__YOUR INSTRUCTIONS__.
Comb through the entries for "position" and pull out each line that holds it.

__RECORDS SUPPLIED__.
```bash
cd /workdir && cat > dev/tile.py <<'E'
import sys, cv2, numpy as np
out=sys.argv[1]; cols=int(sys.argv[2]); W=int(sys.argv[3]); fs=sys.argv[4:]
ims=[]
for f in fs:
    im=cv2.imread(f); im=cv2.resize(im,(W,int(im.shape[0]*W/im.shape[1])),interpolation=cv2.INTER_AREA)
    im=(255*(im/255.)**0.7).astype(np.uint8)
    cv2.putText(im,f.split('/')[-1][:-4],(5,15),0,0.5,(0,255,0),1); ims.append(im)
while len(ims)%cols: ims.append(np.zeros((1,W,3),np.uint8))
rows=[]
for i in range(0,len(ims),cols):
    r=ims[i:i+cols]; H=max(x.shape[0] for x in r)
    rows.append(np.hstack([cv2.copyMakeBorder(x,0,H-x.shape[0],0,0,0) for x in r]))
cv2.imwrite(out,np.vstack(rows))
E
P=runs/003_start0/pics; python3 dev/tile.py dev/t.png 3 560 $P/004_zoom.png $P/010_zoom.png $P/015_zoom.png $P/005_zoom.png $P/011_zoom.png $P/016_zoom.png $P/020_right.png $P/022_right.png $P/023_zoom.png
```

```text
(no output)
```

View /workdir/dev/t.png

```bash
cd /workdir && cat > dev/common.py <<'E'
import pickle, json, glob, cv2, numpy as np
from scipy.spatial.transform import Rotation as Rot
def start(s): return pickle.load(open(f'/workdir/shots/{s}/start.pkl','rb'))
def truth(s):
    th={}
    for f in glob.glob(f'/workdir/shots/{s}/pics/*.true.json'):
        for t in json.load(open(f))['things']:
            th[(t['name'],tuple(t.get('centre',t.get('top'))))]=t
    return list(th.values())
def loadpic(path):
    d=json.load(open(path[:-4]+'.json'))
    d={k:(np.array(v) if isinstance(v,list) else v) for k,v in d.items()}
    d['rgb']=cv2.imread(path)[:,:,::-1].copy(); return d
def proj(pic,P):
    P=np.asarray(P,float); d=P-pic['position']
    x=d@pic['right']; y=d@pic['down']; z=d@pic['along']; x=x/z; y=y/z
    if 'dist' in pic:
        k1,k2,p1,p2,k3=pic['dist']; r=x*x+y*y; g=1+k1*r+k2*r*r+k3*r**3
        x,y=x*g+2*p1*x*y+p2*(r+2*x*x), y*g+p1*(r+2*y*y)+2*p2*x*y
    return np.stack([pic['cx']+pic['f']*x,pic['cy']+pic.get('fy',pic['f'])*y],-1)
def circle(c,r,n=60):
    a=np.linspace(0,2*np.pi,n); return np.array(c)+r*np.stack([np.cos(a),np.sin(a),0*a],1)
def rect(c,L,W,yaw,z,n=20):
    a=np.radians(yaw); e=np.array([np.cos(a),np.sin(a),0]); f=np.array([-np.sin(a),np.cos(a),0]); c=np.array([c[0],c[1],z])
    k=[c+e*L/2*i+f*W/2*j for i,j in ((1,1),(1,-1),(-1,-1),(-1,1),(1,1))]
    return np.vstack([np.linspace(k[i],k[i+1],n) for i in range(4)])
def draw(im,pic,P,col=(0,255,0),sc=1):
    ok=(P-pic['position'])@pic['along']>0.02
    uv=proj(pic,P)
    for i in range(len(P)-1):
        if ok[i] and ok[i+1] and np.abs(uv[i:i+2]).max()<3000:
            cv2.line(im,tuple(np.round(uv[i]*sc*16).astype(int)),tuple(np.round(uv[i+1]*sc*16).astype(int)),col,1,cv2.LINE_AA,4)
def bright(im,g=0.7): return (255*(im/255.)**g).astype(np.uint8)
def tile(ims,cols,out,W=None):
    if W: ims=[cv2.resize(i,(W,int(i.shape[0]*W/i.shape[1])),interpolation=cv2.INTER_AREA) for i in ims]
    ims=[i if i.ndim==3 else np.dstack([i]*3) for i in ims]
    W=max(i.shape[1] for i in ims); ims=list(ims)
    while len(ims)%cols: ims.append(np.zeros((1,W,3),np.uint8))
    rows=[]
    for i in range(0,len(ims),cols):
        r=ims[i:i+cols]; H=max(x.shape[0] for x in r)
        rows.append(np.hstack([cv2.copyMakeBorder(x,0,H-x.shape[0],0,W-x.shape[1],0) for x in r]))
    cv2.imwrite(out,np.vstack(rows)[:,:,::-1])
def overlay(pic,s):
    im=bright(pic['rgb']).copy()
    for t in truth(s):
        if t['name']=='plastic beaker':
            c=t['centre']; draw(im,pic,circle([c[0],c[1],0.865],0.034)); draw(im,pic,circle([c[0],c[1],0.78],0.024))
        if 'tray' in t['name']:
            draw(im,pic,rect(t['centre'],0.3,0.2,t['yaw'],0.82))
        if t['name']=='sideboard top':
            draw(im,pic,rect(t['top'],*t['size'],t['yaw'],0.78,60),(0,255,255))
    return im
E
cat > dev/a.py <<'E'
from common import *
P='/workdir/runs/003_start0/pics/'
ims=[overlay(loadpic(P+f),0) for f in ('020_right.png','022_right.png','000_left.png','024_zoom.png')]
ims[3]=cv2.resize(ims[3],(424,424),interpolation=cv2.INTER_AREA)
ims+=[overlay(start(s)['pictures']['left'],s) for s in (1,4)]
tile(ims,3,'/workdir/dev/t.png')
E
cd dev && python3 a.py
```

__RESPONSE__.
    P=np.asarray(P,float); d=P-pic['position']
    ok=(P-pic['position'])@pic['along']>0.02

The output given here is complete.